Funny thing I noticed last week when I was at Costco. They have a monitor right above the exit, and while I was waiting to leave, I watched someone walk out in person, then a few seconds later I saw them on the monitor. So I'm guessing that there is no 'real time' monitoring, there will always be a delay of a few seconds. Am I guessing correctly?

35 minutes ago, jnelsoninjax said:

Funny thing I noticed last week when I was at Costco. They have a monitor right above the exit, and while I was waiting to leave, I watched someone walk out in person, then a few seconds later I saw them on the monitor. So I'm guessing that there is no 'real time' monitoring, there will always be a delay of a few seconds. Am I guessing correctly?

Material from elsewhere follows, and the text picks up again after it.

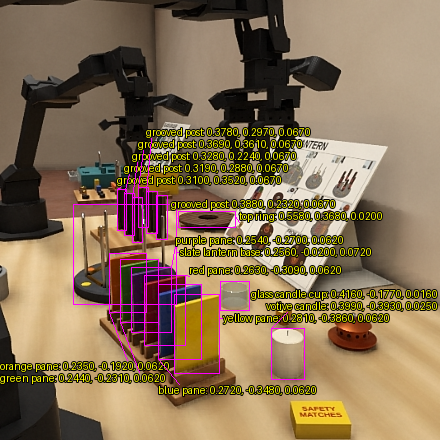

Yes, neufuse even pointed this out above. It's going to be almost impossible to get real time cause of encoding, expected buffering, etc

  • Like 1

Well you shouldn't be seeing such a delay then.  But if you google rtsp delay you will find some issues with some camera's and some software, etc..  But the protocol is designed to be as lag free as possible.. And this is your best hope for min delay between what is actually happening and what is presented on your screen.

 

If you just hit the camera via say vlc and the rtsp stream - what is the delay?  You can google for instructions on how to do that I am sure.

 

What does the camera spec say for its delay?  Should be a few frames.. Or it could just be a ###### camera?

 

You should be a few 100ms you would hope..

1 hour ago, BudMan said:

Well you shouldn't be seeing such a delay then.  But if you google rtsp delay you will find some issues with some camera's and some software, etc..  But the protocol is designed to be as lag free as possible.. And this is your best hope for min delay between what is actually happening and what is presented on your screen.

 

If you just hit the camera via say vlc and the rtsp stream - what is the delay?  You can google for instructions on how to do that I am sure.

 

What does the camera spec say for its delay?  Should be a few frames.. Or it could just be a ###### camera?

 

You should be a few 100ms you would hope..

I downloaded VLC and opened the camera in it (RTSP)  I'll have to wait and see the next time someone goes outside to see if there is a delay. Do you know of any method for access the WiFi camera, it uses ONVIF, besides the software I am using?

Simple crude way to measure how bad the latency is - do you a tablet you can put up a clock with MS?  You would hope your under 1s (1000ms)..

 

This assumes your tablet time and your pc time are in sync (ntp really helps)..  Then have someone hold the tablet up while in the video..  Even if only shows seconds that should work for this crude test..

The lag is still there via VLC, apparently there were some setting that could be changed for the camera's, but those options are not there any longer . (This info comes from my brief searches online with the term 'reolink rlc-410 RTSP lag', most of what I was seeing was 3 or 4 years old, and things have changed since that point.